The role of surface roughness on the electrical behavior of flexible and stretchable screen-printed silver ink on Kapton substrate

Abstract

Changes in the morphology and profile of the printed electronic traces affect the radio frequency (RF) performance, especially when compared to the simulated designs, which are primarily rectangular and smooth. The shape and morphology of the printed traces depend on the printing system, a combination of ink and substrate properties, and the printed technology used for fabrication. This paper investigates the significance of printing parameters like roughness, height, width, and profile shape on the RF performance of screen-printed traces statistically. This paper also derives a model based on actual profile shape and roughness measurements from incorporating these effects into the simulations.
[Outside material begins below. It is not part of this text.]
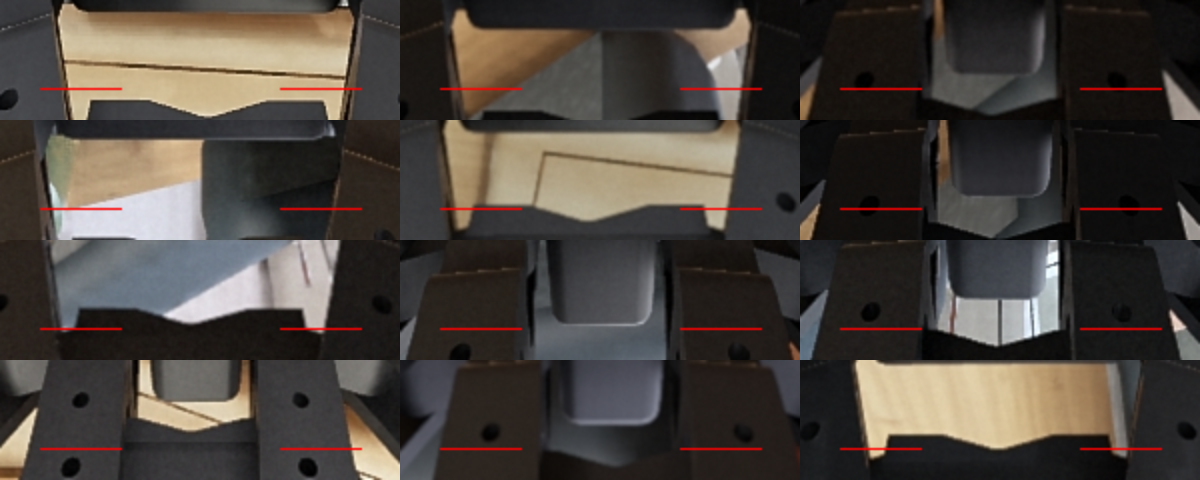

From the statistical study, we found that the role of surface roughness becomes more significant as the frequency increases. Thus, modeling surface roughness in flexible hybrid electronics simulations is fundamental for accurate results. Different simulated profile shapes also showed their effect on the RF performance, when combined with roughness, showed better correlation with experimental data. Our proposed model combines the modified Morgan and Hammerstad equation with the compound conductor model. Our proposed model uniquely integrates the modified Morgan and Hammerstad equation with the compound conductor model, leveraging a comprehensive approach focused on the quality and uniformity of printed electronics trace. This integration is aimed at constructing a model that is firmly grounded in actual roughness data, resulting in a solution that is both straightforward to implement and exceptionally accurate in its outcomes. The model agreed well with experimental measurement data over 7 GHz–40 GHz with a root-mean-square error average of 5.7%.